Like, I know what cuts work for me.

Like, I'll never be someone who wears a v-neck.

That's just something weird about me.

Um, a lot.

I know what works for me, but sometimes I'm like, maybe that could be my new thing if I just expand my mind.

What if I just tried this new thing?

What if I just...

Speaking, no, not speaking of, before we dive into the fast five, Jackie and I released a video episode and an audio episode.

We recorded both for the Patreon.

We, a couple weeks ago, no, maybe a couple months ago, we did a Patreon episode that people loved where we were just testing our general history knowledge because one of us is smart and one of us is not.

And it led us down this path because we wanted to do a similar episode.

And Jackie had the great idea to see if we could pass the American immigration test.

You know, when you want to become a citizen, you have to learn about American history.

And it's like, low-key, kind of a hard test.

So we took the test.

We did like these mock tests.

And it was the funniest episode.

And if you want to find out if Colleen Hoover wrote the Declaration of Independence, head to patreon.com/slash a morning toast.

If you want to watch it as a vlog episode, you can.

If you want to watch it as a podcast episode, listen to it as a podcast episode.

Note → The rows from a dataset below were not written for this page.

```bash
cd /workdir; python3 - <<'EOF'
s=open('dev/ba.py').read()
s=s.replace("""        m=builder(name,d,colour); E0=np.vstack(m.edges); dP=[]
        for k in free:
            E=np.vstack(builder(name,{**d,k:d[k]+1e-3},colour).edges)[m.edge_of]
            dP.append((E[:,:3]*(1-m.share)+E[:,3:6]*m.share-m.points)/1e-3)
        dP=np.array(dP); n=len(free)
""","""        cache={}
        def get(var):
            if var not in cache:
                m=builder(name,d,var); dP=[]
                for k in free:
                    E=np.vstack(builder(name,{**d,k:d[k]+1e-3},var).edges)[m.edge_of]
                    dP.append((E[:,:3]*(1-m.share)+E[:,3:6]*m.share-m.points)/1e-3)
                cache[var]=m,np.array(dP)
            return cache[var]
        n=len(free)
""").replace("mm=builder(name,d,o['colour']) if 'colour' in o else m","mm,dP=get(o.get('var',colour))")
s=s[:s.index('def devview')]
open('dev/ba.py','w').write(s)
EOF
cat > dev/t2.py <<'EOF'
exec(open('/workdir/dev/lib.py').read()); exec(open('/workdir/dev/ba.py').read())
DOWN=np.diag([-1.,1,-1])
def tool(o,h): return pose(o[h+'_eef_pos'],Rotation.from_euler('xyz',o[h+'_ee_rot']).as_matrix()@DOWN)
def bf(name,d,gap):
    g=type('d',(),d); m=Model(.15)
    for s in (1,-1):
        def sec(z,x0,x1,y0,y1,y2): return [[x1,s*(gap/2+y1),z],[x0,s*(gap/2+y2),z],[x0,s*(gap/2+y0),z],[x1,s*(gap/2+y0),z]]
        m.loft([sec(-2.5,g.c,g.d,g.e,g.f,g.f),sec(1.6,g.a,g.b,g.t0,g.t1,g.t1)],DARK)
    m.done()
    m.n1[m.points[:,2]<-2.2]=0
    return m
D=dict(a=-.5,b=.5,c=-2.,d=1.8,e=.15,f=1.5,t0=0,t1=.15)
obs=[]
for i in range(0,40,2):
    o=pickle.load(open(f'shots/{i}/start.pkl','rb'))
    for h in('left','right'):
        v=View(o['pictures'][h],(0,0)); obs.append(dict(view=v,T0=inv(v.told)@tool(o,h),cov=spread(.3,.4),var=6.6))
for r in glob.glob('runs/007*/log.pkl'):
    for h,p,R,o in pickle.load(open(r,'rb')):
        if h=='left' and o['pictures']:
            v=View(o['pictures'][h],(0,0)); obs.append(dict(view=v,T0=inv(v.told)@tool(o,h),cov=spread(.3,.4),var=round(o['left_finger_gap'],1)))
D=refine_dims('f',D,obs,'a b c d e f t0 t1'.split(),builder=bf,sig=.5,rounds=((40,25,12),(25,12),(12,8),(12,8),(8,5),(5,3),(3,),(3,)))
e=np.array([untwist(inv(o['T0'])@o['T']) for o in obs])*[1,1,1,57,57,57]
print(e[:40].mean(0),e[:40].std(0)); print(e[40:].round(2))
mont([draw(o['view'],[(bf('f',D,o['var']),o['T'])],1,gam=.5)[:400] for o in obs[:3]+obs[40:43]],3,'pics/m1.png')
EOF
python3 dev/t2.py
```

We released both for you guys.

And it was just really like a really great time.

It really was.

It's such a great episode.

And I think that if you are studying for your citizenship test,

I don't think it's not helpful.

Agreed.

I think there's a lot to be learned in there, like some funny jokes that will help you remember the answers.

Right, right.

Like Ben Franklin and his little glasses.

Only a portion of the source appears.